The 1888 edition of Encyclopedia Britannica included a famously mirthless entry for Wales, “see England”. Labour hegemony since 1924 has led pundits to treat Welsh politics as a done deal. For Welsh politics, see Welsh Labour. Out-shouted by Scotland, less troubled than Ulster. Welsh politics has drawn little interest outside the Cardiff-centric Welsh media.
Whitehall has been criticised for its ‘devolve and forget’ mentality. Fleet Street has a similar shortcoming. Insufficient scrutiny of Cardiff Bay makes it easier for Wales’ left wing elites to project their self-image onto Wales.
Brexit and the ‘December Revolution’ challenge their proprietorial claims to define Wales’ political identity putting a rocket under settled habits.
Welsh politics is now moving faster than many pundits can keep up with. And Boyo is that a good thing.
Given the promises made at the dawn of devolution the Welsh Labour Government is inevitably judged in terms of output legitimacy.
All is not well in the land of Nye Bevan. The Welsh Labour Government’s track record is so problematic that Rebecca Long-Bailey called for a ‘legal inquiry’ into the Welsh NHS. Welsh Health Secretary Vaughan Gethin personifies Welsh Labour’s imperial arrogance when he walked out of an ITV Wales interview smiling contemptuously.
In a land of pioneering educationalists, two decades of ‘clear red water’ between Cardiff Bay and Westminster has led to a lost generation of state school pupils who are left to struggle in the UK’s worst performing education system.
Not even their onetime strong suit of social justice fits the bill. Welsh Labour has failed to close the gap between the richest and poorest in Wales. Among the home nations Wales has the highest percentage of employees on short-term contracts and the lowest wages.
The ‘Welsh Labour brand’ credited by Lord Hain to Huw Evans, “a very capable Welshman who had been working in London for New Labour” is increasingly timeworn.
To paraphrase Disraeli after two decades they resemble a range of exhausted volcanoes, not a flame flickers on a single pallid crest. One former Tory Welsh Secretary said they are ‘Very tired, like the ageing Politburo that created glasnost’.
The Merthyr Tydfil MP and Labour leader Kier Hardie once said socialism was integral to “the Welsh race”. Indeed Labour has won a majority of Welsh Parliamentary seats since 1924 and has run Welsh Government for what by 2021 will be nearly a quarter of a century. Nowadays the historian and Labour peer Kenneth Morgan laments they have ‘lapsed into insular isolation’.
Part of Welsh Labour’s problem is that the Welsh Left has moved on from the coalfields, steel mills and factories into the universities, media and Cardiff Bay bubble-linked political industries that form Welsh Labour’s rising class.
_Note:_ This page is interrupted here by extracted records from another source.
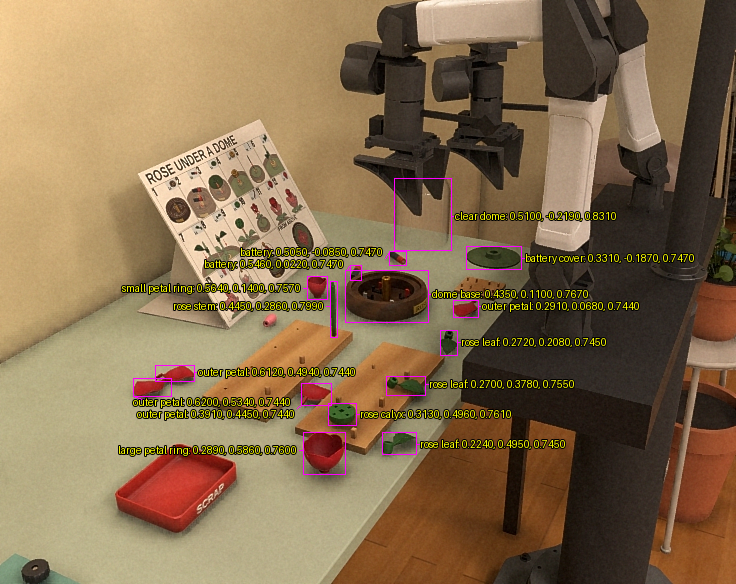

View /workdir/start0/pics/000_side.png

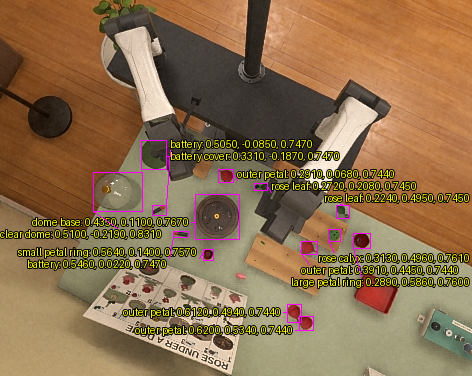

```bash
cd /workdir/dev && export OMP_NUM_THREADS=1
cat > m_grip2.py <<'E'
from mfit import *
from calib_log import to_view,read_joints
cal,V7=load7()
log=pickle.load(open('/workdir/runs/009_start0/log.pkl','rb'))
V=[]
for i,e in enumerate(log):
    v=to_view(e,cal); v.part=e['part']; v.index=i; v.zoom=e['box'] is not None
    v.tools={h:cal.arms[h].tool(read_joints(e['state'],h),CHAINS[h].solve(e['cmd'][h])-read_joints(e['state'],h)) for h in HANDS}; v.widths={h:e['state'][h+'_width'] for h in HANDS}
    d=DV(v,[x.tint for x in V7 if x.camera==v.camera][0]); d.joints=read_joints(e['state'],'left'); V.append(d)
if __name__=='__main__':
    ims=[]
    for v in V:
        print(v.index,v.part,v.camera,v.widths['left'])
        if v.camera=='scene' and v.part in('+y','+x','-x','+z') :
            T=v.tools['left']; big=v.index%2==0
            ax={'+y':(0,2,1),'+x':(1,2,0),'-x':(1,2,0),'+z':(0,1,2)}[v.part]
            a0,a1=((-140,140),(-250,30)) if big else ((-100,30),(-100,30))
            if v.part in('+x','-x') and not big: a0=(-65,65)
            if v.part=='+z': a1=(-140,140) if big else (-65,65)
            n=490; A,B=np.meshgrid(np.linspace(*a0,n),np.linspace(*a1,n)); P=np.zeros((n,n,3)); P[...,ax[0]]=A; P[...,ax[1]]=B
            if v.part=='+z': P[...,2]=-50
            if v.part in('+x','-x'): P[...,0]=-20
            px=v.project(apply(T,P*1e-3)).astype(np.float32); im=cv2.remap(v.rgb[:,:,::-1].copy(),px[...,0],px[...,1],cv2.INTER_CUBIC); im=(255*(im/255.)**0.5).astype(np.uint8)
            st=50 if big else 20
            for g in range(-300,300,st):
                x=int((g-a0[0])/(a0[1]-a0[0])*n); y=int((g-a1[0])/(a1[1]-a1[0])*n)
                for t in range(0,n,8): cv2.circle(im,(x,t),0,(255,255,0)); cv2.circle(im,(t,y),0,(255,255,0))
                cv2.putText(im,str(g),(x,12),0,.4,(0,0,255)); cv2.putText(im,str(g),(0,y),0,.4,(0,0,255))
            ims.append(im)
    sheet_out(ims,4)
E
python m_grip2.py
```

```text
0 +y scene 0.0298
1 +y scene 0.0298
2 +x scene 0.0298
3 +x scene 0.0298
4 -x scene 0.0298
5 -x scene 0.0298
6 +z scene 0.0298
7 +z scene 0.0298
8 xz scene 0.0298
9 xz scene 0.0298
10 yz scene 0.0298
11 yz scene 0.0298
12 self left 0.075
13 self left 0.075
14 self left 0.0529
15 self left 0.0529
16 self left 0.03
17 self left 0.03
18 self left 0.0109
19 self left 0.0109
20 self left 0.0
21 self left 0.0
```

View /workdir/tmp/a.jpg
First Minister Mark ‘Cardiff Corbynista’ Drakeford speaks to Islington rather than Islwyn, sharpening a cultural divide with the rest of Wales that his predecessor Rhodri Morgan called the “blue collar nation”. Wales is a nation of customs, traditions and ‘little platoons’, not the New Left radicalism of the Cardiff Condescendi.
The December Revolution was not terminal for stagnating Welsh Labour in the same way the ‘Night of the long sgian dubhs’ was for Scottish Labour in 2015. Yet it was a bitter portent. Challenges to Welsh Labour hegemony in their post-industrial working class heartlands have been falling thick and fast.
Just as Scottish Labour short-sightedly pitch-rolled for nationalism by claiming Conservatives were not Scottish enough so Welsh Labour’s soft nationalist signaling lowers the bar for Plaid Cymru.
The strange case of Welsh Labour’s rising nationalism has repercussions for the party in north east and south east Wales. Drakeford who is “not personally” a Unionist, talks about the United Kingdom in transactional terms, allowing Welsh Conservatives the mantle of unambiguous Unionism.
The latest Welsh Political Barometer points to a ‘major breakthrough’ at the next Senedd election with Welsh Conservatives on an historic thirty five percent, wining 22 seats to Welsh Labour’s 24.
Moreover BBC Wales’ St David’s Day survey puts Welsh Labour and Welsh Conservatives level on 31% in the constituencies and two percentage points apart on the regional list vote. The Wales Governance Centre’s Professor Awan Scully projects 22 seats for Welsh Labour, 20 for Welsh Conservatives and 18 for Plaid Cymru.
One nation Welsh Conservatives may yet reboot home rule to deliver Wales’ overdue devolution dividend. Their leader Paul Davies stands for empowering people, boosting localism and promoting accountability so that “devolution does not stop at Cardiff Bay”.
All political hegemonies come to an end. With an unpredictable fifteen months ahead of May 2021, SW1 should not be surprised if voters draw a line under Welsh Labour’s two wasted decades.